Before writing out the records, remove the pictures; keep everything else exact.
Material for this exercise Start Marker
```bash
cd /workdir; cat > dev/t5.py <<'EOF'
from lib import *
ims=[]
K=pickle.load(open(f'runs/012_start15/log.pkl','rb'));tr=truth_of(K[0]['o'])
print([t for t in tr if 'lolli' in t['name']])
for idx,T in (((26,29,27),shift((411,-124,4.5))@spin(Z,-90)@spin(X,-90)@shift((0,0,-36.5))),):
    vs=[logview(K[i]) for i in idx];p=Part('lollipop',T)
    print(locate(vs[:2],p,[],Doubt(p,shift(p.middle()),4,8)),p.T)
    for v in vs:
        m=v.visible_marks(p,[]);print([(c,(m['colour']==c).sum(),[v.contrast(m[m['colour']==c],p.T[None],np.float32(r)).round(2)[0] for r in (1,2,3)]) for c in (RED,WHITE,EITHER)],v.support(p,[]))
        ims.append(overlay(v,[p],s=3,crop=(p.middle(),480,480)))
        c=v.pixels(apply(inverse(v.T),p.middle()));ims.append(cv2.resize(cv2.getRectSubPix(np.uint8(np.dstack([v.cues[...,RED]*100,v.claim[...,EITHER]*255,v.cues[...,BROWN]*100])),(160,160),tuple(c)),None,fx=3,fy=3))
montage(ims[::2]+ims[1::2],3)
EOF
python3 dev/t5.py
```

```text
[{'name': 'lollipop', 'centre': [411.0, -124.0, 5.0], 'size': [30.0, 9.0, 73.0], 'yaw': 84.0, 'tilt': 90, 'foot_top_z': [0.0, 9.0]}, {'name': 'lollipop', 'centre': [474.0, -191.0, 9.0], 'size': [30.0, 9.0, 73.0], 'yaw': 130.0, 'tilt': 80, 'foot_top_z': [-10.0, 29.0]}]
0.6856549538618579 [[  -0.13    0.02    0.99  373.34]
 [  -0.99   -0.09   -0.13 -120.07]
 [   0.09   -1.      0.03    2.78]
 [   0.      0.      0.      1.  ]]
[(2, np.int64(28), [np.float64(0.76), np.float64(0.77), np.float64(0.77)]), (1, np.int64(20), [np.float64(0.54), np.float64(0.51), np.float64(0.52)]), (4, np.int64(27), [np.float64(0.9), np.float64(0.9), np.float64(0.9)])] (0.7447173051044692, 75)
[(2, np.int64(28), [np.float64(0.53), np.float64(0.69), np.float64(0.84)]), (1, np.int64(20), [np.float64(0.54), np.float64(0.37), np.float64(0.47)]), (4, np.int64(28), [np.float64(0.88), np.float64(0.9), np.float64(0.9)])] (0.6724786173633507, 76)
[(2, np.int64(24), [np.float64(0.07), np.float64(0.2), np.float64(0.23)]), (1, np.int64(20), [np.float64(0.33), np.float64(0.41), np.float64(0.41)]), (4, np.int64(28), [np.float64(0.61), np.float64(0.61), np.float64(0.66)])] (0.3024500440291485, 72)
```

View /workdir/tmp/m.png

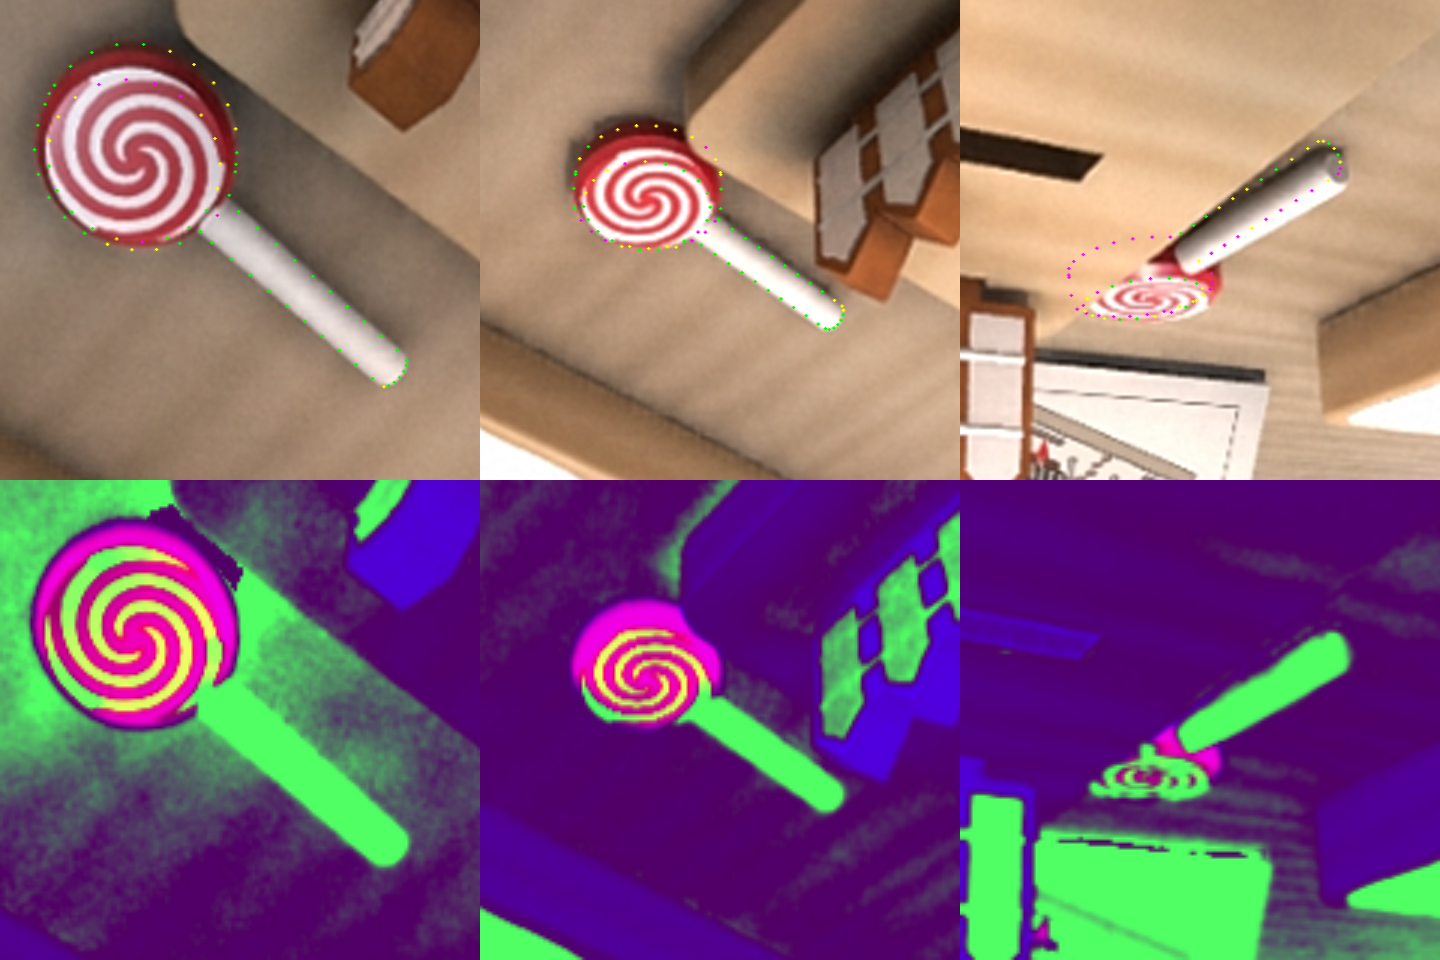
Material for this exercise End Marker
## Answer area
```bash
cd /workdir; cat > dev/t5.py <<'EOF'
from lib import *
ims=[]
K=pickle.load(open(f'runs/012_start15/log.pkl','rb'));tr=truth_of(K[0]['o'])
print([t for t in tr if 'lolli' in t['name']])
for idx,T in (((26,29,27),shift((411,-124,4.5))@spin(Z,-90)@spin(X,-90)@shift((0,0,-36.5))),):
    vs=[logview(K[i]) for i in idx];p=Part('lollipop',T)
    print(locate(vs[:2],p,[],Doubt(p,shift(p.middle()),4,8)),p.T)
    for v in vs:
        m=v.visible_marks(p,[]);print([(c,(m['colour']==c).sum(),[v.contrast(m[m['colour']==c],p.T[None],np.float32(r)).round(2)[0] for r in (1,2,3)]) for c in (RED,WHITE,EITHER)],v.support(p,[]))
        ims.append(overlay(v,[p],s=3,crop=(p.middle(),480,480)))
        c=v.pixels(apply(inverse(v.T),p.middle()));ims.append(cv2.resize(cv2.getRectSubPix(np.uint8(np.dstack([v.cues[...,RED]*100,v.claim[...,EITHER]*255,v.cues[...,BROWN]*100])),(160,160),tuple(c)),None,fx=3,fy=3))
montage(ims[::2]+ims[1::2],3)
EOF
python3 dev/t5.py
```

```text
[{'name': 'lollipop', 'centre': [411.0, -124.0, 5.0], 'size': [30.0, 9.0, 73.0], 'yaw': 84.0, 'tilt': 90, 'foot_top_z': [0.0, 9.0]}, {'name': 'lollipop', 'centre': [474.0, -191.0, 9.0], 'size': [30.0, 9.0, 73.0], 'yaw': 130.0, 'tilt': 80, 'foot_top_z': [-10.0, 29.0]}]
0.6856549538618579 [[  -0.13    0.02    0.99  373.34]
 [  -0.99   -0.09   -0.13 -120.07]
 [   0.09   -1.      0.03    2.78]
 [   0.      0.      0.      1.  ]]
[(2, np.int64(28), [np.float64(0.76), np.float64(0.77), np.float64(0.77)]), (1, np.int64(20), [np.float64(0.54), np.float64(0.51), np.float64(0.52)]), (4, np.int64(27), [np.float64(0.9), np.float64(0.9), np.float64(0.9)])] (0.7447173051044692, 75)
[(2, np.int64(28), [np.float64(0.53), np.float64(0.69), np.float64(0.84)]), (1, np.int64(20), [np.float64(0.54), np.float64(0.37), np.float64(0.47)]), (4, np.int64(28), [np.float64(0.88), np.float64(0.9), np.float64(0.9)])] (0.6724786173633507, 76)
[(2, np.int64(24), [np.float64(0.07), np.float64(0.2), np.float64(0.23)]), (1, np.int64(20), [np.float64(0.33), np.float64(0.41), np.float64(0.41)]), (4, np.int64(28), [np.float64(0.61), np.float64(0.61), np.float64(0.66)])] (0.3024500440291485, 72)
```

View /workdir/tmp/m.png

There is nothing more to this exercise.